La aldaba
Carlos Navarro Antolín
Los caídos de la Sevilla de Oseluí
Unos dicen que la historia se repite y otros, como Mark Twain, que al menos rima. Hace tiempo que se me hace presente la Europa de los años treinta. Borrascosa, malencarada y pesimista. Escribía Stefan Zweig en las primeras líneas de El mundo de ayer que, antes de la Gran Guerra, todo parecía asentarse sobre la duración y la estabilidad. Nadie creía en guerras, revoluciones, ni subversiones. Todo lo radical y violento parecía imposible en aquella era de la razón. Y al leerlo, no sé si describe la Belle Époque o los años finales del siglo XX.
Y aquí viene la rima. La Belle Époque se esfumó cuando eclosionó el nacionalismo más ruin y la Gran Depresión destruyó una parte importante del desarrollo y la riqueza fruto de la Segunda Revolución Industrial. El mundo estable y en permanente desarrollo que sucedió a la estrepitosa caída del comunismo, agotado en su ineficiencia, su violencia y su palmaria ausencia de libertades, no fue capaz de consolidarse. Dos decenios después, ese mundo se erosionó. La crisis financiera de 2008 fue el estallido de una gestión que confundió al mercado financiero con las mesas de un casino. Y otra vez la inseguridad, el miedo al futuro, avivado ahora por una pandemia que es la Gran Guerra de quienes tenemos la suerte de no haber vivido ni siquiera una escaramuza, vuelve a sacar a la calle el nacionalismo de tribu y tripas, despreciando sociedad y razón.

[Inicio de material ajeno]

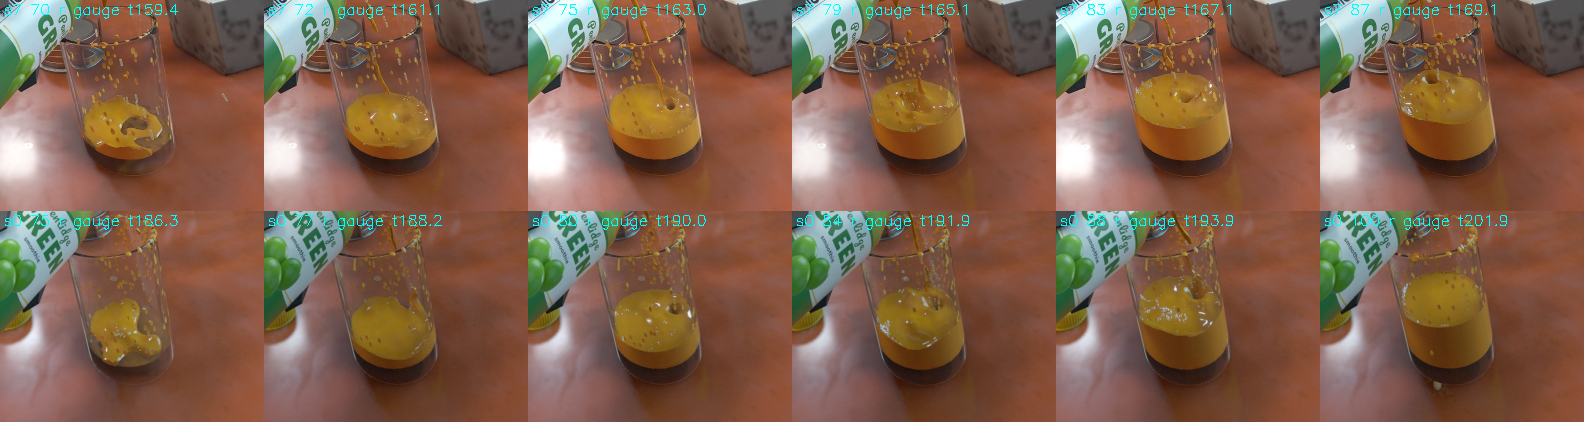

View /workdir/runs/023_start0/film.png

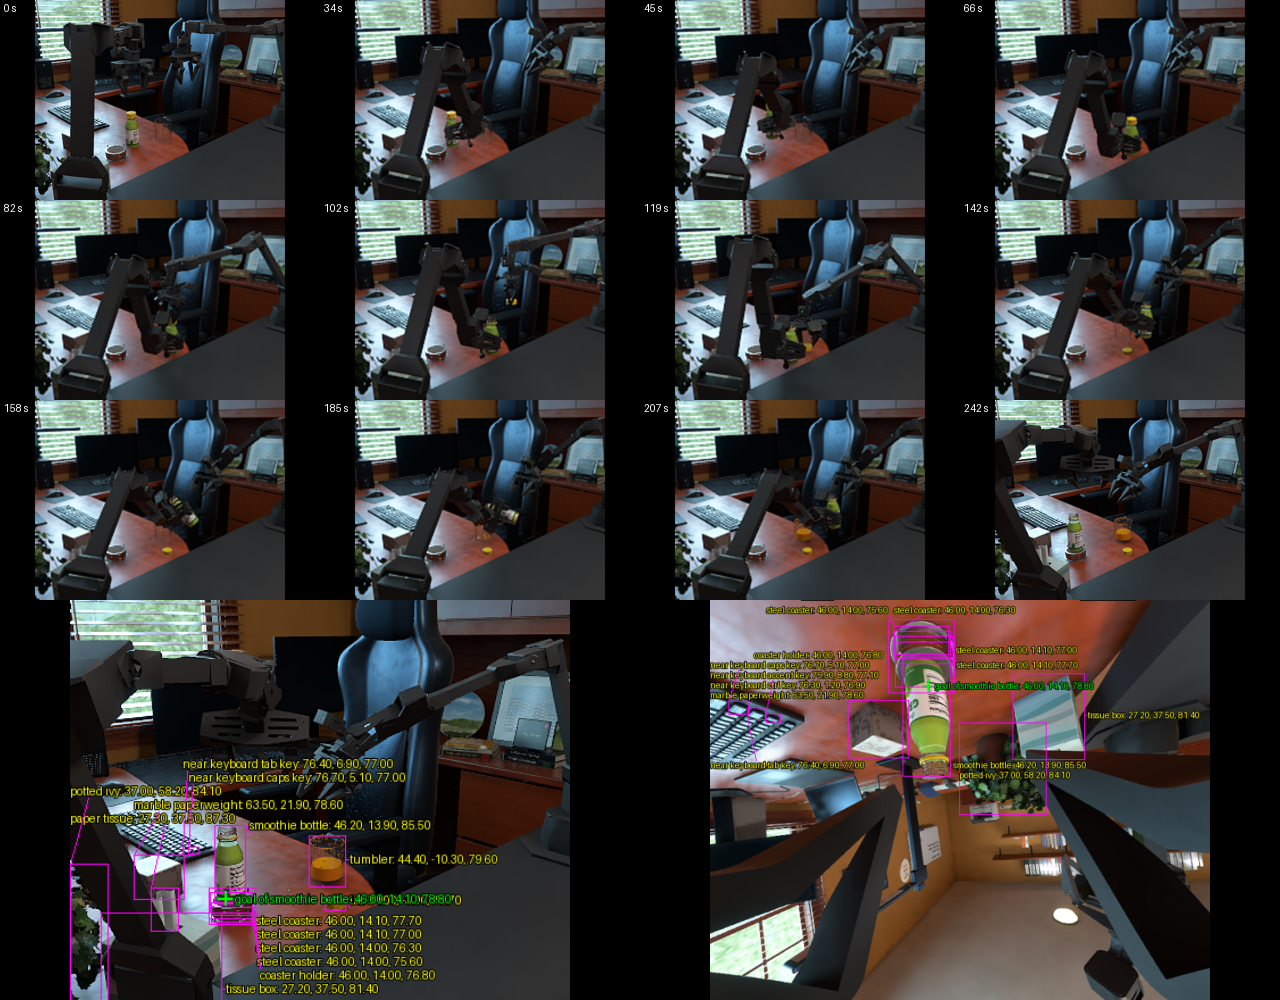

Se vanaglorian muchos de nuestros políticos y sus adláteres de dar la batalla de las ideas en una guerra cultural. Más allá del innecesario lenguaje belicista, esto es una riña de exabruptos. La fortaleza de una idea no está en la potencia del bramido con que se vocifera, sino en la calidad de sus argumentos y en la capacidad didáctica y pedagógica de quienes lo transmiten. La discrepancia y la confrontación de ideas enriquece. Su imposición, la descalificación del adversario, la falacia, la soberbia de creerse en posesión de la verdad, son los instrumentos de la irracionalidad que nos llevarán al totalitarismo. O a esa democracia iliberal de líderes fuertes y providenciales que convierten la democracia en una función teatral para afianzar dictablandas y dejar entrar por la ventana a la dictadura. Si la democracia no es liberal se pudre. La historia nos enseña que a la democracia le preocupa la forma de acceder al poder y al liberalismo cómo limitarlo para que no caiga en tentaciones autoritarias.